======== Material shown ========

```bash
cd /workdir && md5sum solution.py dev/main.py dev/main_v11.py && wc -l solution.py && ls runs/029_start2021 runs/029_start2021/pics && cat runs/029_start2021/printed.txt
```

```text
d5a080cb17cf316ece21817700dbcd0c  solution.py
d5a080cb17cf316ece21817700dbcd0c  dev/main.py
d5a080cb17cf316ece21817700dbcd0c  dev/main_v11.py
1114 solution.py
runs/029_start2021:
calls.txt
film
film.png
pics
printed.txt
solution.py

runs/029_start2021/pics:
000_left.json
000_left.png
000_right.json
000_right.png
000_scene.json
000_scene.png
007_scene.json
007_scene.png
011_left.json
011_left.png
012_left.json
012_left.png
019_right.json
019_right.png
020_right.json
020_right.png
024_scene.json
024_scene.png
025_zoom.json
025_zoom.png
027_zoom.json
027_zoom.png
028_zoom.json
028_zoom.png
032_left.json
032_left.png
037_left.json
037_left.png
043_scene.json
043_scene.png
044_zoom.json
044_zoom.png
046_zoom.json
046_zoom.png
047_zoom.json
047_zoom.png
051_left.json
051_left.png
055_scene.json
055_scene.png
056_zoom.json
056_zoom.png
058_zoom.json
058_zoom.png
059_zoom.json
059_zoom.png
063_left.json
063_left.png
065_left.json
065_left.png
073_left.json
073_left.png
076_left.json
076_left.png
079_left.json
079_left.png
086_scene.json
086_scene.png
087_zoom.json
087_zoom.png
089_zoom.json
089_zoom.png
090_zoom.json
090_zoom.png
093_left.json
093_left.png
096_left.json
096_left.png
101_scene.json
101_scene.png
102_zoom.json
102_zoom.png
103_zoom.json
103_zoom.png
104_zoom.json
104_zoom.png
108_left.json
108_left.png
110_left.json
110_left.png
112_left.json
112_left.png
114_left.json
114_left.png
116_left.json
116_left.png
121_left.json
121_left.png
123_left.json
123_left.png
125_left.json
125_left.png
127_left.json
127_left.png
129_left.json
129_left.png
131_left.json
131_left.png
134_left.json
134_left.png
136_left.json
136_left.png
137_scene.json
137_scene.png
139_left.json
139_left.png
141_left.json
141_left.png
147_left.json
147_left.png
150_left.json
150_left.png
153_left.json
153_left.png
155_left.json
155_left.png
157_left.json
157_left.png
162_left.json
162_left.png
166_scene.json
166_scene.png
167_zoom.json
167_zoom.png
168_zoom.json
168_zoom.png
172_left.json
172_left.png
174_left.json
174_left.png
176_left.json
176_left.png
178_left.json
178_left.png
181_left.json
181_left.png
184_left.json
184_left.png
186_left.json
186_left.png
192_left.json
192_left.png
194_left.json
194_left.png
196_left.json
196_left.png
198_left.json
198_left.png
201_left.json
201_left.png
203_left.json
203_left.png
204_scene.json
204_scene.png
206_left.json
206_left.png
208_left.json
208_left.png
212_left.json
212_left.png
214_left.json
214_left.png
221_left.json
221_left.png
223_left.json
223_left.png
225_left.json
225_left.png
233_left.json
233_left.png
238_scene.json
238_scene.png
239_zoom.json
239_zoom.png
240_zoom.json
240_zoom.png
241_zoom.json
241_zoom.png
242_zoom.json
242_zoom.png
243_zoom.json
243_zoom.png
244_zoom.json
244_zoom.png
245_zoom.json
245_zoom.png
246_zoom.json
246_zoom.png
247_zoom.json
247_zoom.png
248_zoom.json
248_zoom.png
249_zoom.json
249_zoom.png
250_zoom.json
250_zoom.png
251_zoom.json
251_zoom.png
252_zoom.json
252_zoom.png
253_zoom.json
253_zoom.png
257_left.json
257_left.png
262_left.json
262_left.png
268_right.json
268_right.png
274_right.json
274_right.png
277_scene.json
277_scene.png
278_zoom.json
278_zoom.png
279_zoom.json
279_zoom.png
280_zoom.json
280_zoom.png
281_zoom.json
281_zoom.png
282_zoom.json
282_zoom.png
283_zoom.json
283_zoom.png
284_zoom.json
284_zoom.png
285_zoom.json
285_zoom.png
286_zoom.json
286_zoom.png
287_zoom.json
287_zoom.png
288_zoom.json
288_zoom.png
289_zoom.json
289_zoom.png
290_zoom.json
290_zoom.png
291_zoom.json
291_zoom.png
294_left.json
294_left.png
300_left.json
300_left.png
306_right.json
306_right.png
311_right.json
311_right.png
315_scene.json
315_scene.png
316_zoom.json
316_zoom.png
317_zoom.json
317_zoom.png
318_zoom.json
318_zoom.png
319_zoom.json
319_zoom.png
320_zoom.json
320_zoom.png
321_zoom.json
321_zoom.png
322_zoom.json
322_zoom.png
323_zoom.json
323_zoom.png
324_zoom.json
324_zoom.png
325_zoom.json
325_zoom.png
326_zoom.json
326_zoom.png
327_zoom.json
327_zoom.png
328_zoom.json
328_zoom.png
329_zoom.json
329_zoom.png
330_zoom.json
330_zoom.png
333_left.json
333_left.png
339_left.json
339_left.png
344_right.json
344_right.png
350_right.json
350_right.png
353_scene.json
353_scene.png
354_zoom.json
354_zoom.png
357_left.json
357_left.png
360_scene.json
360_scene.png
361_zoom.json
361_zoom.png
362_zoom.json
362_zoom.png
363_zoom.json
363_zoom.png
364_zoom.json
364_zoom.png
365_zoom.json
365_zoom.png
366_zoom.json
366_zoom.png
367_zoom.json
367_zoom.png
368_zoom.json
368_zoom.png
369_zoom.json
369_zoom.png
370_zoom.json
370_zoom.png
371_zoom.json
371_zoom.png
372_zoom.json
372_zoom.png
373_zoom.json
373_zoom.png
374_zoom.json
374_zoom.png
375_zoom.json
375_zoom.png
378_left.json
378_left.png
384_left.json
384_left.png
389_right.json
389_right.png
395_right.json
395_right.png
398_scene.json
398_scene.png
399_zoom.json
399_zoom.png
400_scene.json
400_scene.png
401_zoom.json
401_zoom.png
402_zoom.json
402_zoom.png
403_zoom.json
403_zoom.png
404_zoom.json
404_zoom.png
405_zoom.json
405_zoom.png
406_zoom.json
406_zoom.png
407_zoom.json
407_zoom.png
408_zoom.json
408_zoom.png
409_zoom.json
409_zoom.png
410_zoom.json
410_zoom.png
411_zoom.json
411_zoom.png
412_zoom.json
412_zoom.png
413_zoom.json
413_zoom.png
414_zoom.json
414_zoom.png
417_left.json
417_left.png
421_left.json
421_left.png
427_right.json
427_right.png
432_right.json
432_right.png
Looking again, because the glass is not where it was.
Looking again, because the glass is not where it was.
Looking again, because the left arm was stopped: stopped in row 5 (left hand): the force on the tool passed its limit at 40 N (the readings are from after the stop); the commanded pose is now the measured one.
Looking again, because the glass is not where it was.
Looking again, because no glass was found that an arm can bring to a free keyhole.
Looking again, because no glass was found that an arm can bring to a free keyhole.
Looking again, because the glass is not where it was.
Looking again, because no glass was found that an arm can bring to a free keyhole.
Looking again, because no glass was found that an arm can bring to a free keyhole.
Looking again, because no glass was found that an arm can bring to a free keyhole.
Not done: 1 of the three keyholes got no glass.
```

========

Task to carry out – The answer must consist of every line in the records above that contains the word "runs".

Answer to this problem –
cd /workdir && md5sum solution.py dev/main.py dev/main_v11.py && wc -l solution.py && ls runs/029_start2021 runs/029_start2021/pics && cat runs/029_start2021/printed.txt
runs/029_start2021:
runs/029_start2021/pics:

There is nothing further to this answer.